Volare basso e fischiettare. La strategia dell'indifferenza non regge. E così ieri mattina Mauro Buschini ha scritto a tutti i consiglieri regionali del Lazio, annunciando la necessità che per fare luce sulla stipendiopoli della Regione «ci sia un altro presidente». Quarantadue anni, una carriera tutta all'ombra del Pd, grande elettore di Zingaretti a Frosinone, Buschini è finito al centro dello scandalo delle assunzioni di uomini del Pd tra la Regione e una serie di Comuni «amici», ma ha anche avuto la forza di un sussulto di dignità, il primo in una storia dai contorni incredibili: all'ombra di una legalità degli atti che al momento non è messa in discussione, si sono distribuiti decine di posti di lavoro pubblici a tempo indeterminato a personale politico prevalentemente del Pd, dai semplici tesserati ai consiglieri comunali.
Dopo giorni in trincea, difesi dall'imbarazzato silenzio rotto solo da voci isolate dei dem, come quella di Matteo Orfini, è spuntata una exit strategy: Buschini rivendica la correttezza del suo operato e annuncia una «commissione trasparenza» presieduta da un consigliere d'opposizione per «affrontare tutti i temi rispetto ai quali ci sia necessità di approfondimento, a partire dalle assunzioni dei dipendenti».
La commissione diventa così un palcoscenico su cui spostare la battaglia politica interna e anche l'occasione per farsi da parte con «un atto d'amore verso questa istituzione». Come da copione, Buschini raccoglie l'apprezzamento della maggioranza per il suo gesto e finalmente anche Nicola Zingaretti interrompe il mutismo sulla questione, anche se solo per «ringraziare Buschini per il gesto di responsabilità» e lodare la scelta di istituire una commissione.
Resta da capire se le dimissioni del presidente siano frutto anche del disagio interno al Pd. Di sicuro la vicenda non è finita. Dopo il clamoroso passo indietro dell'esponente dem, il caso approda in Parlamento. Da Maurizio Gasparri a Fabio Rampelli, si annunciano esposti in Procura sulla stipendiopoli che, partendo dal «concorso dei miracoli» in un paesino di 4mila anime come Allumiere ha portato ad almeno 24 assunzioni tra la Regione e il Comune a guida grillina di Guidonia, più varie altre in una sfilza di Comuni più piccoli. Nell'elenco degli assunti molti uomini legati ai partiti che collaborano con il presidente dimissionario ma anche con i vice presidenti Devid Porrello (M5s) e Giuseppe Cangemi (Lega). A votare la delibera che ha dato il via alle assunzioni in Regione anche la moglie del ministro dei Beni culturali Dario Franceschini, Michela Di Biase contro cui si è scagliato l'ex sindaco di Roma Ignazio Marino. La Di Biase fu tra i dem che lo silurarono e oggi Marino, tornato a fare il medico, rivendica la sua distanza da «Lady Franceschini»: «Va riconosciuta la orgogliosa coerenza di chi, come i membri del Pd, sceglie amici o compagni di partito quando ci sono assunzioni da fare».
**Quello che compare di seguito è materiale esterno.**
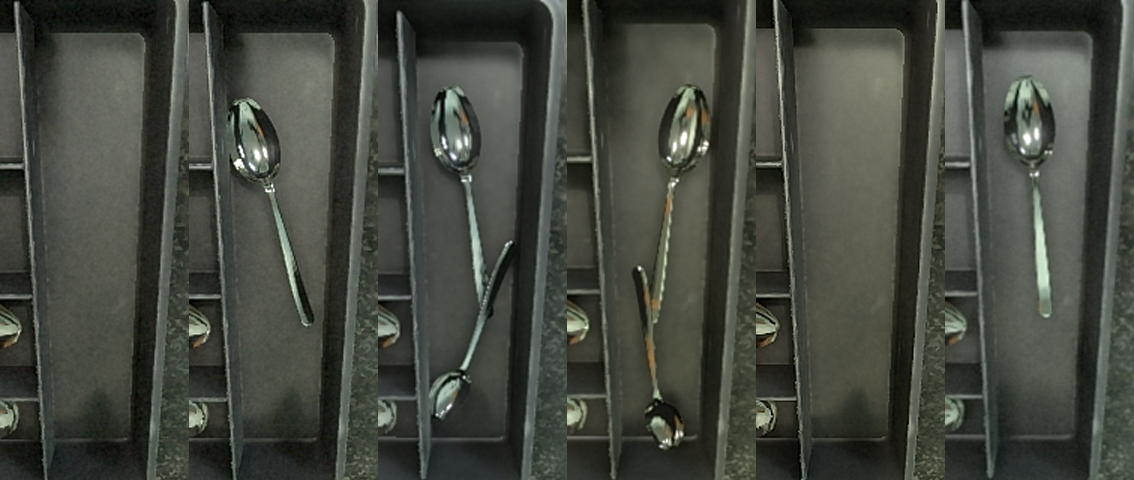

La consigliera regionale di Fdi Chiara Colosimo, che aveva denunciato il caso, rende l'onore delle armi a Buschini ma insiste: «Dovrebbero dimettersi tutti i componenti dell'ufficio di presidenza, il sospetto di assunzioni di amici degli amici non è accettabile a fronte di un Paese devastato dalla pandemia e dalle sue ripercussioni economiche».
La vicenda potrebbe dunque avere altri risvolti, considerando anche che il metodo partitocratico che ha portato al «concorso dei miracoli» non pare isolato. La Regione Lazio è piena di eletti Pd in amministrazioni minori messi sotto contratto per lavorare negli staff dei consiglieri regionali di riferimento.
Difficile capire che fine faranno le assunzioni già deliberate. «Vanno tutte annullate -dice il vicepresidente della Camera Fabio Rampelli (Fdi)- altrimenti la commissione trasparenza dell'ultimo minuto è solo una furbata».